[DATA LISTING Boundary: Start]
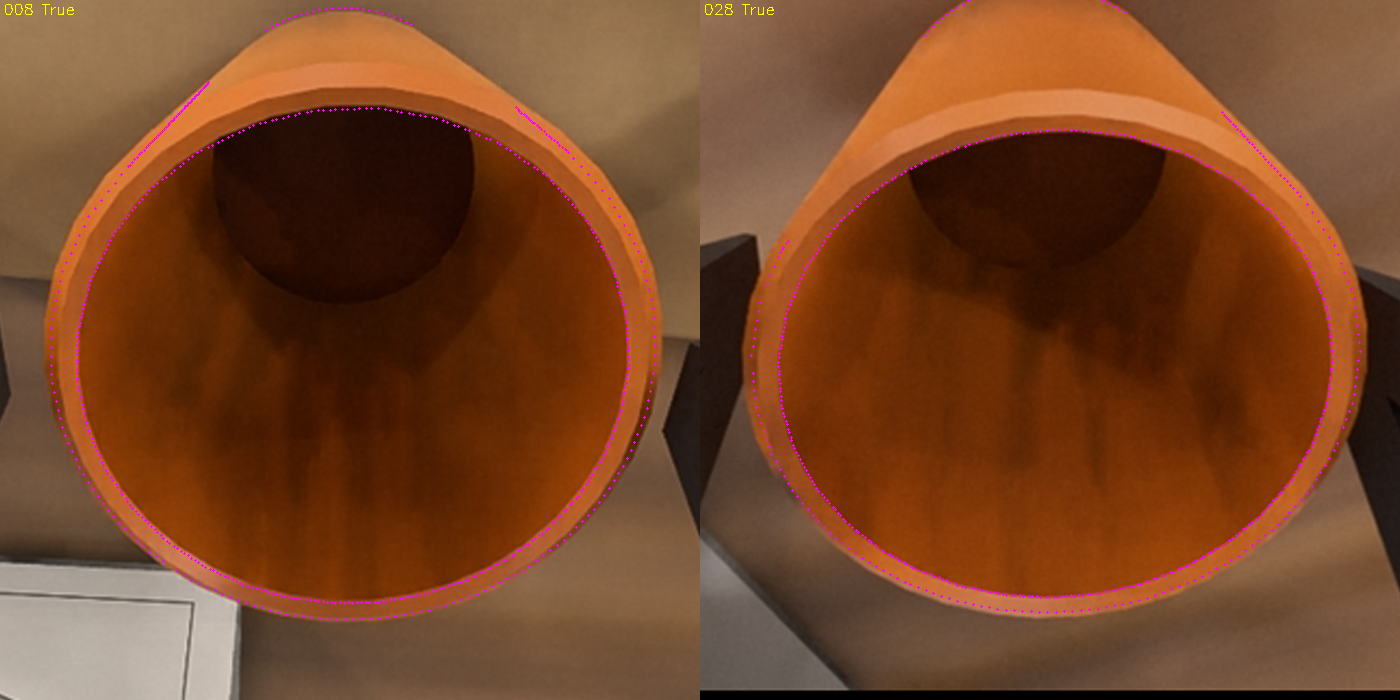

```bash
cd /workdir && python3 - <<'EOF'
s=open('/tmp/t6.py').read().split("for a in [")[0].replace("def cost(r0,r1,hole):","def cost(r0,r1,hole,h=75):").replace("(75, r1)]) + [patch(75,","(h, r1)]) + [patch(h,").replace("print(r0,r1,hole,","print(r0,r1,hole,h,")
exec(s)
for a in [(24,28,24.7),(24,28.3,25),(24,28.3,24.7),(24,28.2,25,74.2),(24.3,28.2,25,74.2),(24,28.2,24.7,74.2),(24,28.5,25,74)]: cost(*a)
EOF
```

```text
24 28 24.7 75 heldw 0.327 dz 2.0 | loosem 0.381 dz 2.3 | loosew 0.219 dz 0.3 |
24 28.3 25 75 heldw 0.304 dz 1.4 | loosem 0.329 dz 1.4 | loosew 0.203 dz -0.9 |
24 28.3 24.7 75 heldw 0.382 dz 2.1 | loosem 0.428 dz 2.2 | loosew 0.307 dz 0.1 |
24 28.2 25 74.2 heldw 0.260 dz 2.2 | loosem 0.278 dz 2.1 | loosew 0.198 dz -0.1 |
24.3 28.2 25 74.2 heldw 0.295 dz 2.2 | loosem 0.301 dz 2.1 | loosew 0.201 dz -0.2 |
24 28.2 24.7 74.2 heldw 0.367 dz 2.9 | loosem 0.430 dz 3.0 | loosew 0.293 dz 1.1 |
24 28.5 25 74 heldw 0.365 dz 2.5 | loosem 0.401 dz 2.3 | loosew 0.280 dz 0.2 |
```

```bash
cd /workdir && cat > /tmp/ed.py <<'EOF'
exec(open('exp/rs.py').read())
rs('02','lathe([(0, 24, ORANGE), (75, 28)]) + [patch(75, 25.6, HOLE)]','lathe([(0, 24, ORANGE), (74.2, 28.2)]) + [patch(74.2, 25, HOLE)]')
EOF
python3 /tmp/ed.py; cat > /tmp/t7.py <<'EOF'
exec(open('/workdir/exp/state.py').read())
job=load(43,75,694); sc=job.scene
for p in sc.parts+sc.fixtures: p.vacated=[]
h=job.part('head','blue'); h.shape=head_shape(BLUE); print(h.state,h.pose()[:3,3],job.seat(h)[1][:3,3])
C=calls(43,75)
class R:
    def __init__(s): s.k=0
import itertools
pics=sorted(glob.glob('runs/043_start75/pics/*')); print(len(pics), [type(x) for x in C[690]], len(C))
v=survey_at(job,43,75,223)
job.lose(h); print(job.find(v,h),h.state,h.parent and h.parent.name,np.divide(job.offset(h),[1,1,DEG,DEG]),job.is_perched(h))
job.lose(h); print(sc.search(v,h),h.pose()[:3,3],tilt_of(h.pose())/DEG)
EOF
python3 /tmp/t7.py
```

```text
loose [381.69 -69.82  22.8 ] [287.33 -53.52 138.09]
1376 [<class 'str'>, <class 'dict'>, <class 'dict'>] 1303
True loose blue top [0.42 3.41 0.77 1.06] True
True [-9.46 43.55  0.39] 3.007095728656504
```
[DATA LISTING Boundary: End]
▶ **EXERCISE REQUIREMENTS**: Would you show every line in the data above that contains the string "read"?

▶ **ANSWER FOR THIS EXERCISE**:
s=open('/tmp/t6.py').read().split("for a in [")[0].replace("def cost(r0,r1,hole):","def cost(r0,r1,hole,h=75):").replace("(75, r1)]) + [patch(75,","(h, r1)]) + [patch(h,").replace("print(r0,r1,hole,","print(r0,r1,hole,h,")
exec(open('exp/rs.py').read())
exec(open('/workdir/exp/state.py').read())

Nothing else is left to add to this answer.